When it's popular in Goldsmiths and Yale?
 
When it's popular in Goldsmiths and Yale?

i don't really give a fuck about what they thunk of this in goldsmiths and yale. and i don't feel the need to judge an idea by what kind of fuck ups it can get turned into in student politics. what i'm interested in is the ideas of not making people choose which oppression they fight, but in finding ways to fight together, of avoiding the competitions for resources and attention and the accusations and self appointed privilaged spokespeole that you find in identity politics.

intersectionality is not identity politics. it's the counter to that.
 
i don't really give a fuck about what they thunk of this in goldsmiths and yale. and i don't feel the need to judge an idea by what kind of fuck ups it can get turned into in student politics. what i'm interested in is the ideas of not making people choose which oppression they fight, but in finding ways to fight together, of avoiding the competitions for resources and attention and the accusations and self appointed privilaged spokespeole that you find in identity politics.

intersectionality is not identity politics. it's the counter to that.

But I don't see any evidence that it exists outside of privileged circles.
 
does the state act to prevent people working together to fight against the power of the state?

erm.....

fairly sure you know the answer to that.

The trade union bill is going through Parliament now, a very real thing. The turnout to the evening rally last week was piss poor. Not sure if any intersectionalists were there, but there wasn't many if there were.
 
i don't really give a fuck about what they thunk of this in goldsmiths and yale. and i don't feel the need to judge an idea by what kind of fuck ups it can get turned into in student politics. what i'm interested in is the ideas of not making people choose which oppression they fight, but in finding ways to fight together, of avoiding the competitions for resources and attention and the accusations and self appointed privilaged spokespeole that you find in identity politics.

intersectionality is not identity politics. it's the counter to that.

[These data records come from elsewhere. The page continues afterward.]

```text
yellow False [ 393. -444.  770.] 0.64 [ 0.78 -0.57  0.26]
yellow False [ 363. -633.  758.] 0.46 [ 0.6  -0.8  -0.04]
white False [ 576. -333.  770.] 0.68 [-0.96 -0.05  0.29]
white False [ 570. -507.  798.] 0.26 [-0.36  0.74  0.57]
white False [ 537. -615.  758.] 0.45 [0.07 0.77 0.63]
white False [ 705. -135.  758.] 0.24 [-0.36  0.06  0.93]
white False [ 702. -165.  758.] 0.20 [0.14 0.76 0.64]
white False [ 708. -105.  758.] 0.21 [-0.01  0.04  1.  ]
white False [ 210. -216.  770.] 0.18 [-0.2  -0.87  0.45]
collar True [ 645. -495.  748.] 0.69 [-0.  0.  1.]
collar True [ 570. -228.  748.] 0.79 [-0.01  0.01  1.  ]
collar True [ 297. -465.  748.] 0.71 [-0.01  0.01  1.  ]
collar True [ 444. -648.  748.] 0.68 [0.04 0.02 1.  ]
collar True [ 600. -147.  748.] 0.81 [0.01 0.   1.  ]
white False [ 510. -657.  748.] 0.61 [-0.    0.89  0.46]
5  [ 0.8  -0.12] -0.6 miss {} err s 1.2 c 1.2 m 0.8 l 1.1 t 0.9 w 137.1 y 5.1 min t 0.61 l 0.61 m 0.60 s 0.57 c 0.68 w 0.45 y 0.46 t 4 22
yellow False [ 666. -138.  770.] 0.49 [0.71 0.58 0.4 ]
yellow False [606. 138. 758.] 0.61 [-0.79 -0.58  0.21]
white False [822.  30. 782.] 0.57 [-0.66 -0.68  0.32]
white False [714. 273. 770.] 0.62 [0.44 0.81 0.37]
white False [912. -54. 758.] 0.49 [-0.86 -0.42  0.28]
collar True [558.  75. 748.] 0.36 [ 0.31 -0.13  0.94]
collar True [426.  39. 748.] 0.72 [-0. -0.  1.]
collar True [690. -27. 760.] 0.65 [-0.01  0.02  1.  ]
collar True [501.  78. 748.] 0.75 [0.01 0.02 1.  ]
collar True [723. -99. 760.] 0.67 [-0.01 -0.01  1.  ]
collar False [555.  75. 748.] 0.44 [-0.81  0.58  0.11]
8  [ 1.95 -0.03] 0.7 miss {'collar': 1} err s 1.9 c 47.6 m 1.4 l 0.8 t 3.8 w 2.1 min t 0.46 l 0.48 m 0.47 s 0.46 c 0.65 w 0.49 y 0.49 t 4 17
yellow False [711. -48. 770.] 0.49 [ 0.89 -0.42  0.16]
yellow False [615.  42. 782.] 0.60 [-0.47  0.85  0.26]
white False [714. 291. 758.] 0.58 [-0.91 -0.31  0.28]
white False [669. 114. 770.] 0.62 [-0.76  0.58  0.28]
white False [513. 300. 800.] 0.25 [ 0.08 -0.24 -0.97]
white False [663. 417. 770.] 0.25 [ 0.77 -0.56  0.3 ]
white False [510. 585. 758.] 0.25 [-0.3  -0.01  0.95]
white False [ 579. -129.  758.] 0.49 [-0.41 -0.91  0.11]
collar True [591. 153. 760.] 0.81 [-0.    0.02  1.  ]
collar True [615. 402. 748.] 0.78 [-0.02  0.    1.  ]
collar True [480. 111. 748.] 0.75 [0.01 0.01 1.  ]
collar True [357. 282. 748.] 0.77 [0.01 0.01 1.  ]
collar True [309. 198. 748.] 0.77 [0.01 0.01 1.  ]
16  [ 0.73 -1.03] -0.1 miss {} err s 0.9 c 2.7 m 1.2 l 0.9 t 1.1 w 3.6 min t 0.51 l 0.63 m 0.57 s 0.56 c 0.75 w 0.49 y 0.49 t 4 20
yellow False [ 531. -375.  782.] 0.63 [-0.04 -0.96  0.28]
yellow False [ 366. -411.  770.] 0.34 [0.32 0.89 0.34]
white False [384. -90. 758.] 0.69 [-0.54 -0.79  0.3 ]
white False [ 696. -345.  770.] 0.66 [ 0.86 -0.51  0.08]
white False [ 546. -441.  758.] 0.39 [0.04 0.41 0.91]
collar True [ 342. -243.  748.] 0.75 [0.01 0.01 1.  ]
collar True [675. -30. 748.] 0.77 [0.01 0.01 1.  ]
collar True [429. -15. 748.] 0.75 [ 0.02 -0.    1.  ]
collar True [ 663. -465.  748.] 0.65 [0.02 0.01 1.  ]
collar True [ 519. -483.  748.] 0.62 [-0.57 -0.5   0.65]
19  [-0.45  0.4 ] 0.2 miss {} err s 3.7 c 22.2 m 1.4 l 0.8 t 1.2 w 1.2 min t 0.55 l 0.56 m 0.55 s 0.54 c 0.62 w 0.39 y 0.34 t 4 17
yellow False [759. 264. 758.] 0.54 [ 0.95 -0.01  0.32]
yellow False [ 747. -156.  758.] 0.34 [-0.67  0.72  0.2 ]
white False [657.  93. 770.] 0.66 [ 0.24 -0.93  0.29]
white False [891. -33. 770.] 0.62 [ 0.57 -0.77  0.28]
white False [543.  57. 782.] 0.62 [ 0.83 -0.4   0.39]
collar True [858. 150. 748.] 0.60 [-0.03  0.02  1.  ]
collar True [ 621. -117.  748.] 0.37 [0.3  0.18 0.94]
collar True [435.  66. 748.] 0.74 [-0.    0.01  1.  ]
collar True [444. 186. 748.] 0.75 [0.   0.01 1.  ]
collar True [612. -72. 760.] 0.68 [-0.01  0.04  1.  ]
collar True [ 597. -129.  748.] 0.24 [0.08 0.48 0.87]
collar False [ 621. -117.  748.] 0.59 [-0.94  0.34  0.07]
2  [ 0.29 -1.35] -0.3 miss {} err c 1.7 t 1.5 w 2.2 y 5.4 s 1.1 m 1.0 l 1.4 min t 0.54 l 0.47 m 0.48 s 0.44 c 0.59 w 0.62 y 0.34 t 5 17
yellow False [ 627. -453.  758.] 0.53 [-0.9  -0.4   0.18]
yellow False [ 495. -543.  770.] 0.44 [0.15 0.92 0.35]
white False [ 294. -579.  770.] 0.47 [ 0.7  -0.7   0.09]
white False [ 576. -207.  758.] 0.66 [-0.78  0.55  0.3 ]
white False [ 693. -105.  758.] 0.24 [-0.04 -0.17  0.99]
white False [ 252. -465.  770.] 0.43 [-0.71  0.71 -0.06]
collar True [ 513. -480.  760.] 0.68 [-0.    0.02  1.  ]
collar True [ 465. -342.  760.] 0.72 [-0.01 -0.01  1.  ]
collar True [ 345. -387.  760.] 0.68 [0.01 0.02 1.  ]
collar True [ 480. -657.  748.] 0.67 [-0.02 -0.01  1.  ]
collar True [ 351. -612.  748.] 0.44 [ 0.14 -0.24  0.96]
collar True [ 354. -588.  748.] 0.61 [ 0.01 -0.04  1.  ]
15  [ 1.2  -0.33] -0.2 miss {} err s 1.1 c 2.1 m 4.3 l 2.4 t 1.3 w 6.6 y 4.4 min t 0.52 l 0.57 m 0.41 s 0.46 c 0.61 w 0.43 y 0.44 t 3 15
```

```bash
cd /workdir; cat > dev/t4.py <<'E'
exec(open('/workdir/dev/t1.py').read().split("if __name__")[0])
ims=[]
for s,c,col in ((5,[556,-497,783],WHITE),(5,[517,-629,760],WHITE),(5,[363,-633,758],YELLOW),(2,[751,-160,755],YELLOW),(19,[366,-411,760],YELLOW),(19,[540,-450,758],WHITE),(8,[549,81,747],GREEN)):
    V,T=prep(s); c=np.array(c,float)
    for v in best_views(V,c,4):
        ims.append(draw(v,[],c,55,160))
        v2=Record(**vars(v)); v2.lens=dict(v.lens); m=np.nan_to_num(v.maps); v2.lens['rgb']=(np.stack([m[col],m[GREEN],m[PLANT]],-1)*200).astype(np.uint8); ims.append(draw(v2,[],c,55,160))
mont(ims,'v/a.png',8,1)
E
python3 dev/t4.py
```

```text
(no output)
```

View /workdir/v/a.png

It is, however, presented as an adjunct to identity politics by those who wish to a) defuse it as a mode of solidarism,and b) appropriate the language (though not the meaning) for their own benefit.
 
your question does indicate a lack of understanding.

how in the hell does an idea that was formed, to allow victims of different systematic oppressions fight together on the same side, support the established order?

That's one of the questions I have about what I do understand as "intersectionality"; doesn't it encourage victims of different systematic oppressions to fight separately on the same side? Thus supporting the established order?
 
That's one of the questions I have about what I do understand as "intersectionality"; doesn't it encourage victims of different systematic oppressions to fight separately on the same side? Thus supporting the established order?

It completely ignores class politics afaict. Hence Yale lapping it up.
 
It completely ignores class politics afaict. Hence Yale lapping it up.

have you read the article posted by Odrade?



That's one of the questions I have about what I do understand as "intersectionality"; doesn't it encourage victims of different systematic oppressions to fight separately on the same side? Thus supporting the established order?

no.

it's about speaking to the people at the overlap of the systematic oppressions to find ways to make it one campaign.


The trade union bill is going through Parliament now, a very real thing. The turnout to the evening rally last week was piss poor. Not sure if any intersectionalists were there, but there wasn't many if there were.
so not many people there at all, but lets blame the intersectionalists.
 
I thought the term had been coined by a Harvard educated legal scholar, who had worked on research funded by the US military. This doesn't necessarily mean that the concept can be dismissed out of hand, but I haven't seen a healthy debate about the questions this might raise between supporters and opponents of intersectionality.
 
I thought the term had been coined by a Harvard educated legal scholar, who had worked on research funded by the US military. This doesn't necessarily mean that the concept can be dismissed out of hand, but I haven't seen a healthy debate about the questions this might raise between supporters and opponents of intersectionality.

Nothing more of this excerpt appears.